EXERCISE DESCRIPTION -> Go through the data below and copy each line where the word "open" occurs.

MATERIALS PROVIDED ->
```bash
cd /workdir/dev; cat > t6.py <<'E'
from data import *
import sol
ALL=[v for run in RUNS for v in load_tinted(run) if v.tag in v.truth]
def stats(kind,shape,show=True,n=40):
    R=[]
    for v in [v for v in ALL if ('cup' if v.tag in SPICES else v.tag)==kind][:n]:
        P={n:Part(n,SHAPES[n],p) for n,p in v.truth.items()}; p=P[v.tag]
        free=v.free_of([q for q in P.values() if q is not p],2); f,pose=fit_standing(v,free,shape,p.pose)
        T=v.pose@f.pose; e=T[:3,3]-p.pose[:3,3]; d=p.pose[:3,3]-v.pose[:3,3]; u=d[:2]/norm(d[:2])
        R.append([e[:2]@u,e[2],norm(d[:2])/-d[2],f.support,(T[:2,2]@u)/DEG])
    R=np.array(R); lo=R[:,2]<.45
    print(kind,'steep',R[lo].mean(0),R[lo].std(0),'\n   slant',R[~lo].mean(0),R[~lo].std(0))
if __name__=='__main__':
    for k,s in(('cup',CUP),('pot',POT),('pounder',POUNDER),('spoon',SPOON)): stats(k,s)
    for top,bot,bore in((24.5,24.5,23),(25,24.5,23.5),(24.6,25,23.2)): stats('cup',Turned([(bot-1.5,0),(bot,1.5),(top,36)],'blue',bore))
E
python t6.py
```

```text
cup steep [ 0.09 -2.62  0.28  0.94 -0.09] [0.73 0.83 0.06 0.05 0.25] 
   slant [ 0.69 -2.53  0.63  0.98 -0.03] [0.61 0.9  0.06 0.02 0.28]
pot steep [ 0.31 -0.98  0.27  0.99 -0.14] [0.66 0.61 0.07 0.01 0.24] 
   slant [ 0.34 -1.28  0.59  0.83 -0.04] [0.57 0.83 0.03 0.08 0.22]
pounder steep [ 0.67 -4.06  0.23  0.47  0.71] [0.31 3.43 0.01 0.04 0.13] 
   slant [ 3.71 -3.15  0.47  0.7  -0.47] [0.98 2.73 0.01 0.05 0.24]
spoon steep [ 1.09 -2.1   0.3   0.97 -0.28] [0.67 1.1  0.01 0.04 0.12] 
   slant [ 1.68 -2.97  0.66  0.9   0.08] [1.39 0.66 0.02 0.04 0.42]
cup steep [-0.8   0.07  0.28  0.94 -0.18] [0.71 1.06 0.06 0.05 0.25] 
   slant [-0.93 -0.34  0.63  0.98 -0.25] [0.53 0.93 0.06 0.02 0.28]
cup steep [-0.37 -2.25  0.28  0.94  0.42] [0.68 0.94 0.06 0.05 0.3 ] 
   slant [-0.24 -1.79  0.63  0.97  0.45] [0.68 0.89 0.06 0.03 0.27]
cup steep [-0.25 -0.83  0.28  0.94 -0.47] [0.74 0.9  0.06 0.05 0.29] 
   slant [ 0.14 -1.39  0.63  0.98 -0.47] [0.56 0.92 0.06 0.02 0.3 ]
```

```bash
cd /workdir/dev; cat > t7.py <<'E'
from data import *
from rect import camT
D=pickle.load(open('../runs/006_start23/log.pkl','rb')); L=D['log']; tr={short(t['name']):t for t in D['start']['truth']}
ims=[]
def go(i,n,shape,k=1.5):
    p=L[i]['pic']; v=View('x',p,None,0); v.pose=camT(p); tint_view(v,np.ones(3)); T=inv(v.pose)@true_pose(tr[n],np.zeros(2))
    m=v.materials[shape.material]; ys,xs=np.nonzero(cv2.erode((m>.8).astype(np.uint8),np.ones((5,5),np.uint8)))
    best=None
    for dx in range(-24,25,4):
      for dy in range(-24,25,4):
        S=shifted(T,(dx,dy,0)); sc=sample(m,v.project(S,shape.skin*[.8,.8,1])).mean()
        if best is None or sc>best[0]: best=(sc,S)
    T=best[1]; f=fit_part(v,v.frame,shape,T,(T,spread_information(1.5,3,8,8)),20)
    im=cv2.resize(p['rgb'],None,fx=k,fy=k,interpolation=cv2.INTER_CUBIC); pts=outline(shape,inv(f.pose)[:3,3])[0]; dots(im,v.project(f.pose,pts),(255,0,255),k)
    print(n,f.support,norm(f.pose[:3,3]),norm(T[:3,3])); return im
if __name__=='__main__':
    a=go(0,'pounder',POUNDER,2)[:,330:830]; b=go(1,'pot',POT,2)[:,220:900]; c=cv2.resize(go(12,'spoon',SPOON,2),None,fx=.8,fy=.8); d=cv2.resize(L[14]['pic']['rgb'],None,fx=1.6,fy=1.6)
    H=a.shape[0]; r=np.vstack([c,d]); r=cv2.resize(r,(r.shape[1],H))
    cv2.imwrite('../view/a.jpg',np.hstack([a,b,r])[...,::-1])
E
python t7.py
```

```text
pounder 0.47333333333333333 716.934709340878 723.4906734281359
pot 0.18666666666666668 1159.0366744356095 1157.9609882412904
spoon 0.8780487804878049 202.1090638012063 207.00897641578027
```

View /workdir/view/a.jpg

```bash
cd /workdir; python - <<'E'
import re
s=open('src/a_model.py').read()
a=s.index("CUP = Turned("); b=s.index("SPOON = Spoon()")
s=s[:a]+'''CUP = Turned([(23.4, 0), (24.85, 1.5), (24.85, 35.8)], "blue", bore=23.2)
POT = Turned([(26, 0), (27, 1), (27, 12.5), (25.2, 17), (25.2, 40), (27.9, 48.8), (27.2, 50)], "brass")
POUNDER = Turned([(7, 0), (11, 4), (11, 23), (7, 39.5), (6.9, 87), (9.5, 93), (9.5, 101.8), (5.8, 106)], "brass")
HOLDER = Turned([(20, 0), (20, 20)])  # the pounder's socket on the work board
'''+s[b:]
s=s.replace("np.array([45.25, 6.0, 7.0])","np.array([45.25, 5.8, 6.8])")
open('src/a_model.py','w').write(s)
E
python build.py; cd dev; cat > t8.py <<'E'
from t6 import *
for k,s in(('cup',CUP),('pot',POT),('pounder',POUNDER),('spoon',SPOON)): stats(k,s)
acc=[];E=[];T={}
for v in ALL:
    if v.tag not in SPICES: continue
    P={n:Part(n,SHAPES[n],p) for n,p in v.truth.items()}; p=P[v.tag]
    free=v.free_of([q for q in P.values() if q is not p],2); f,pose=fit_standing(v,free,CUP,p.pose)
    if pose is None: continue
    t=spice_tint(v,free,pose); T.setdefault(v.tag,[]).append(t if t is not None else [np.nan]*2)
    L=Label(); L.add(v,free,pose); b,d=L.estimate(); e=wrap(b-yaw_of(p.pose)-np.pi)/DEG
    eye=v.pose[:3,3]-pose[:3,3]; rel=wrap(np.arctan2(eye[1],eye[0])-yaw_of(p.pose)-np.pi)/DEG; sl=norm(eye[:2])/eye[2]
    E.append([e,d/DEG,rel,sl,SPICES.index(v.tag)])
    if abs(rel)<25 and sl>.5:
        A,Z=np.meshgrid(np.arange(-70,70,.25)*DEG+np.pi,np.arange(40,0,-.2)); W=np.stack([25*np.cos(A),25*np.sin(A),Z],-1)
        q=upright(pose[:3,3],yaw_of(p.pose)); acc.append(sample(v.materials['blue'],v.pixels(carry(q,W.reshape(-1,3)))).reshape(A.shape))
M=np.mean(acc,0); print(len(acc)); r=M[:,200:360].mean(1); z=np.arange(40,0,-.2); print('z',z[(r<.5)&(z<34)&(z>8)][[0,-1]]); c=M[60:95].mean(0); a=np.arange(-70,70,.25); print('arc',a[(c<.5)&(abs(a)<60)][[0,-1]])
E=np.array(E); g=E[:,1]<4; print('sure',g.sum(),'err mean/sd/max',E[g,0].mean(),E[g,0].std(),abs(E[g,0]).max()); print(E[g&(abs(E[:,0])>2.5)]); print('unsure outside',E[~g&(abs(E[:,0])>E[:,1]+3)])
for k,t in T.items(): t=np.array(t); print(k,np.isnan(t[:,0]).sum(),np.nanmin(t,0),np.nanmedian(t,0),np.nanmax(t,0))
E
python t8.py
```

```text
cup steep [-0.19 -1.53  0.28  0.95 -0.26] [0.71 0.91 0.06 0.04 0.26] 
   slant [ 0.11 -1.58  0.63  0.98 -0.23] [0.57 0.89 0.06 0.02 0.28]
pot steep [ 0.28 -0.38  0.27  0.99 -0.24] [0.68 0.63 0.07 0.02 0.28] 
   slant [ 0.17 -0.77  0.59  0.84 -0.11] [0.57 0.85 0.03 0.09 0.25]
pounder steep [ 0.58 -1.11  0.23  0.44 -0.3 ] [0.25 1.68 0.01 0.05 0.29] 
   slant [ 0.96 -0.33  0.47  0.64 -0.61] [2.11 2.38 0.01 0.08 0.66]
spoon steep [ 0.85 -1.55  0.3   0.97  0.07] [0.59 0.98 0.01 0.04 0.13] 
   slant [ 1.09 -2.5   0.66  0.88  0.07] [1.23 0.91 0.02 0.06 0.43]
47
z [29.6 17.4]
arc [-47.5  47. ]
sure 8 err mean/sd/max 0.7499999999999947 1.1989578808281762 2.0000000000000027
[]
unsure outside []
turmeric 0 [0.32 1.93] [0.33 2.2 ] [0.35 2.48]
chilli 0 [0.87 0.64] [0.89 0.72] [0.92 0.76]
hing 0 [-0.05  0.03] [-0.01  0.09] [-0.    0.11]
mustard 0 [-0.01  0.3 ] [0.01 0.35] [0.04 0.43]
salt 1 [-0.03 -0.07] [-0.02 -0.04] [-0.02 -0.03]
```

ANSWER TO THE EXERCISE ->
D=pickle.load(open('../runs/006_start23/log.pkl','rb')); L=D['log']; tr={short(t['name']):t for t in D['start']['truth']}
s=open('src/a_model.py').read()
open('src/a_model.py','w').write(s)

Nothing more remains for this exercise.